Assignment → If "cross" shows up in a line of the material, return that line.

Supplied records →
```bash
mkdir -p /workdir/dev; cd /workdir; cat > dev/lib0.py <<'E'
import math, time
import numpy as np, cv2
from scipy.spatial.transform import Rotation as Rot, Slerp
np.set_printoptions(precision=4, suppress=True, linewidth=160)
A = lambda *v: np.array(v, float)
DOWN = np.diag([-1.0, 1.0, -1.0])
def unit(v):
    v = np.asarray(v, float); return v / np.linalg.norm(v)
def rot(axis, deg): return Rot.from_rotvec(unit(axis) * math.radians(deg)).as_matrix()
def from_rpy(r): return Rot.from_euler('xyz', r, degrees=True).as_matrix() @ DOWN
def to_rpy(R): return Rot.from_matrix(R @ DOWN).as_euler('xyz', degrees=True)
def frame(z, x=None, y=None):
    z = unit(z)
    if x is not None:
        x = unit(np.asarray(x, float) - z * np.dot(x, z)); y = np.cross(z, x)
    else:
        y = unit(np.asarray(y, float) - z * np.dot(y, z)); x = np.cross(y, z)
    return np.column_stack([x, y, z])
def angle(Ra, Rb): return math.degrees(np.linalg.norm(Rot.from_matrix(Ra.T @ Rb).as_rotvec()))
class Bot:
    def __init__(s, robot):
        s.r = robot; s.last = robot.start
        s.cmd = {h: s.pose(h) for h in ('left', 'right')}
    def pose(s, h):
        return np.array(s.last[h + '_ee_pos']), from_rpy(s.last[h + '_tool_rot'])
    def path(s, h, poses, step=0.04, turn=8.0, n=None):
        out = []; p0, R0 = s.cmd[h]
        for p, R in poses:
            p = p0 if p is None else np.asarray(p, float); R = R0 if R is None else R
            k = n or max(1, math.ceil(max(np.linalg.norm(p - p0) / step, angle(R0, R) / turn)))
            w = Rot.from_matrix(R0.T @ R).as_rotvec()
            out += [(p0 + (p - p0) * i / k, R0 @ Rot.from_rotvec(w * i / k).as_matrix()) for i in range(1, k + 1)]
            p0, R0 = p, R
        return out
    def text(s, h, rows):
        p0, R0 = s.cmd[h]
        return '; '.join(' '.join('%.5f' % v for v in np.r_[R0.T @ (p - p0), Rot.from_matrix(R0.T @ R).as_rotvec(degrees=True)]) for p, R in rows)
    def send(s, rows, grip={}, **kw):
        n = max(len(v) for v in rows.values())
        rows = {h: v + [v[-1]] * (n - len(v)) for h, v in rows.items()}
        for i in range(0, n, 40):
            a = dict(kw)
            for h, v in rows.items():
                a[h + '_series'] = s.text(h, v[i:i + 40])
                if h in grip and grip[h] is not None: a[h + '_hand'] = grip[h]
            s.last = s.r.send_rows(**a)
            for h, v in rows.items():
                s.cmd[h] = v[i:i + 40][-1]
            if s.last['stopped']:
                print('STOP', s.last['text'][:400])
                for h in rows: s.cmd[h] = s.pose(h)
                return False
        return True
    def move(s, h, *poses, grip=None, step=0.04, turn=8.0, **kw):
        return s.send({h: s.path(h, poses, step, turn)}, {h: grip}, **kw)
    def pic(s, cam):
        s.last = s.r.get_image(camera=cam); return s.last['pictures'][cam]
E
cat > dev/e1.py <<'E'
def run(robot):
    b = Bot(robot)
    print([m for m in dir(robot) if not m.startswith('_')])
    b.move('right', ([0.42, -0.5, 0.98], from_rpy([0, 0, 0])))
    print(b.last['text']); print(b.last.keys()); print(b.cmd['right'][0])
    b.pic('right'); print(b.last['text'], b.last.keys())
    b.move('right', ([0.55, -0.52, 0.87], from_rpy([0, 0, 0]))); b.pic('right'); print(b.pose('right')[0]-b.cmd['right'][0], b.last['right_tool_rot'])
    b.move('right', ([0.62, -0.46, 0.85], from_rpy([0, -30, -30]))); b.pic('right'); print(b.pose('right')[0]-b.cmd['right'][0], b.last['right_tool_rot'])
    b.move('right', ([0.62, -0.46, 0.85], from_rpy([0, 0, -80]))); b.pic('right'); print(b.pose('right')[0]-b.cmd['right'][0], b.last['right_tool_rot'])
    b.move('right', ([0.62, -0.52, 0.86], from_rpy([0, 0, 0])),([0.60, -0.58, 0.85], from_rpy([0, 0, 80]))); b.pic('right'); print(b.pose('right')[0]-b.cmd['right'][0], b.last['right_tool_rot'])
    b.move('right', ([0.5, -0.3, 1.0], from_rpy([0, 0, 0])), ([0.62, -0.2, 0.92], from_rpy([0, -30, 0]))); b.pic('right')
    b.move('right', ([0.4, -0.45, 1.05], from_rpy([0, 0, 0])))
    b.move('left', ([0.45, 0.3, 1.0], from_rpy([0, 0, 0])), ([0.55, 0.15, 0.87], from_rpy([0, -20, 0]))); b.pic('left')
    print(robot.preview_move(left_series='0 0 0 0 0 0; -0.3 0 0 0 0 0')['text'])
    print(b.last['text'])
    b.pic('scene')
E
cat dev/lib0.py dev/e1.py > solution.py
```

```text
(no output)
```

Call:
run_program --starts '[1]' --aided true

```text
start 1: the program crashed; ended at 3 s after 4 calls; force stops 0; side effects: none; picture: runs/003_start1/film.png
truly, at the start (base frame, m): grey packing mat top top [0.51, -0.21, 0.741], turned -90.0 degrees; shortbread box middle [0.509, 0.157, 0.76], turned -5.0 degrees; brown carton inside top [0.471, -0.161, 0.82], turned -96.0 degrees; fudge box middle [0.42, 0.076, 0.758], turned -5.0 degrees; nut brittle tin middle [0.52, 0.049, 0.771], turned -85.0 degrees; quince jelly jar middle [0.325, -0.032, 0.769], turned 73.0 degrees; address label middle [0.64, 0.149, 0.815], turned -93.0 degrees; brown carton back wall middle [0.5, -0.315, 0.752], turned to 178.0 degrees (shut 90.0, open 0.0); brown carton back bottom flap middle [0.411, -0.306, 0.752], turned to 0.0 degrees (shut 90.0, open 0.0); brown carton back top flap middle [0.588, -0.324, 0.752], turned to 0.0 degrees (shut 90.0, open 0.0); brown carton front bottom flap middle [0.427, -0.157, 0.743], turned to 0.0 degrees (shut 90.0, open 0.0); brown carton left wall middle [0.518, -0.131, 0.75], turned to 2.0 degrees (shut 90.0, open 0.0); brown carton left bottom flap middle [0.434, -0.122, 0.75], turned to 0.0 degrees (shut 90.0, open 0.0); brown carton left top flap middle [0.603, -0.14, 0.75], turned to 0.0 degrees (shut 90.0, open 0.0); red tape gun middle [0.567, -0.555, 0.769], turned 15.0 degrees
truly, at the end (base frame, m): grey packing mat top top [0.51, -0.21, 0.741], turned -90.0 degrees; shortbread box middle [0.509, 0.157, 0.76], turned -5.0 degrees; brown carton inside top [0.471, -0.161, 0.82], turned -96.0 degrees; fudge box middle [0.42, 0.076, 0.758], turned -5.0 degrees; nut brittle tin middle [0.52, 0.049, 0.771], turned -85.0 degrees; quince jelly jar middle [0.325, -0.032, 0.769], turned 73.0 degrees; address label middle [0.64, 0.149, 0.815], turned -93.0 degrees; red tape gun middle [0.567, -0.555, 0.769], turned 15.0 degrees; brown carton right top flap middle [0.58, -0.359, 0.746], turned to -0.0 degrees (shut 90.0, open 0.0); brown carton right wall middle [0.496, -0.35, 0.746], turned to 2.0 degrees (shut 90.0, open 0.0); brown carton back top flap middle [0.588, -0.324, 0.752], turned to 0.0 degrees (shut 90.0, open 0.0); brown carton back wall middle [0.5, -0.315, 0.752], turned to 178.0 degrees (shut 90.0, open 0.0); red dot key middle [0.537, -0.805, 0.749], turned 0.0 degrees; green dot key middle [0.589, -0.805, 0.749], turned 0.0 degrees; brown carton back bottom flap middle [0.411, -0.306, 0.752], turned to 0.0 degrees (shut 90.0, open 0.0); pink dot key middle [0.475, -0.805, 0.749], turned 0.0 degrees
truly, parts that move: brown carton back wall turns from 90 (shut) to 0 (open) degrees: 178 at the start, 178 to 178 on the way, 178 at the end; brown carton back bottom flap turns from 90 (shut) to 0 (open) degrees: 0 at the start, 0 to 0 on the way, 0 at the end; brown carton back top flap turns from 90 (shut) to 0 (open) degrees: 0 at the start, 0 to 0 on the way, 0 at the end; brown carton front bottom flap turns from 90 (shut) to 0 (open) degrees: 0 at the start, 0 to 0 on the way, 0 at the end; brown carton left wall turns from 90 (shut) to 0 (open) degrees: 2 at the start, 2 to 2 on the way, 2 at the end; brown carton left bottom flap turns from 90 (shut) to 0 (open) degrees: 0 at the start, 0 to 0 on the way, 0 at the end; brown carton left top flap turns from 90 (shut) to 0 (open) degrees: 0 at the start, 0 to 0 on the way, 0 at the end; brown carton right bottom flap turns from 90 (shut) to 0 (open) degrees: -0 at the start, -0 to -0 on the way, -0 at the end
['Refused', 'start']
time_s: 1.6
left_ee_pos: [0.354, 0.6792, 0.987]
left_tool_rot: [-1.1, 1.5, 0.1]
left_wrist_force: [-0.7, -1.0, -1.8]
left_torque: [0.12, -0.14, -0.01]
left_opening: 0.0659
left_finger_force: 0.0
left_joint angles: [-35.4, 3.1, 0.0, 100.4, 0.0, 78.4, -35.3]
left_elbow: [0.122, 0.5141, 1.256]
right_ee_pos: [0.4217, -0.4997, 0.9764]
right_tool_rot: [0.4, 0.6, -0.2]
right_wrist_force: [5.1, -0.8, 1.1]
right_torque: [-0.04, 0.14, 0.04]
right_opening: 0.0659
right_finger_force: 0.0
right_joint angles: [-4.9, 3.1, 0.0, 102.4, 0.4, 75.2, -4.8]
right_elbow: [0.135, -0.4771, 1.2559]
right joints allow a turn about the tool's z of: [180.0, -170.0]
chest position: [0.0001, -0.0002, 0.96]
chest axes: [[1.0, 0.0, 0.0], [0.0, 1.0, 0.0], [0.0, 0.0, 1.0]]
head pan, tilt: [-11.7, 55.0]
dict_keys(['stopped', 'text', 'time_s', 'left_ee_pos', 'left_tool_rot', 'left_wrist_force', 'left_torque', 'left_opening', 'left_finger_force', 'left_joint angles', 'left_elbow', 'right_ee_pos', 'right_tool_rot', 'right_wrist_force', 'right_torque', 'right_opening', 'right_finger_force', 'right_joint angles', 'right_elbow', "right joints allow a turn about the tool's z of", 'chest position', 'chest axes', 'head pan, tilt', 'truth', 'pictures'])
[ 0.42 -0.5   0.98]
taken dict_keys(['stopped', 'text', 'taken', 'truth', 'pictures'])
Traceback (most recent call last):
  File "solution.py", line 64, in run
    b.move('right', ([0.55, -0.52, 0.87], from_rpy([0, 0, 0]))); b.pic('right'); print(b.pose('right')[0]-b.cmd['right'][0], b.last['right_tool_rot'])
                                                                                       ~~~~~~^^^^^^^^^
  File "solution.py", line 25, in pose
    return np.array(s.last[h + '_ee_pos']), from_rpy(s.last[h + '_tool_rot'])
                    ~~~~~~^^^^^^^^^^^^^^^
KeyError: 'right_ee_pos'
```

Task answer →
        x = unit(np.asarray(x, float) - z * np.dot(x, z)); y = np.cross(z, x)
        y = unit(np.asarray(y, float) - z * np.dot(y, z)); x = np.cross(y, z)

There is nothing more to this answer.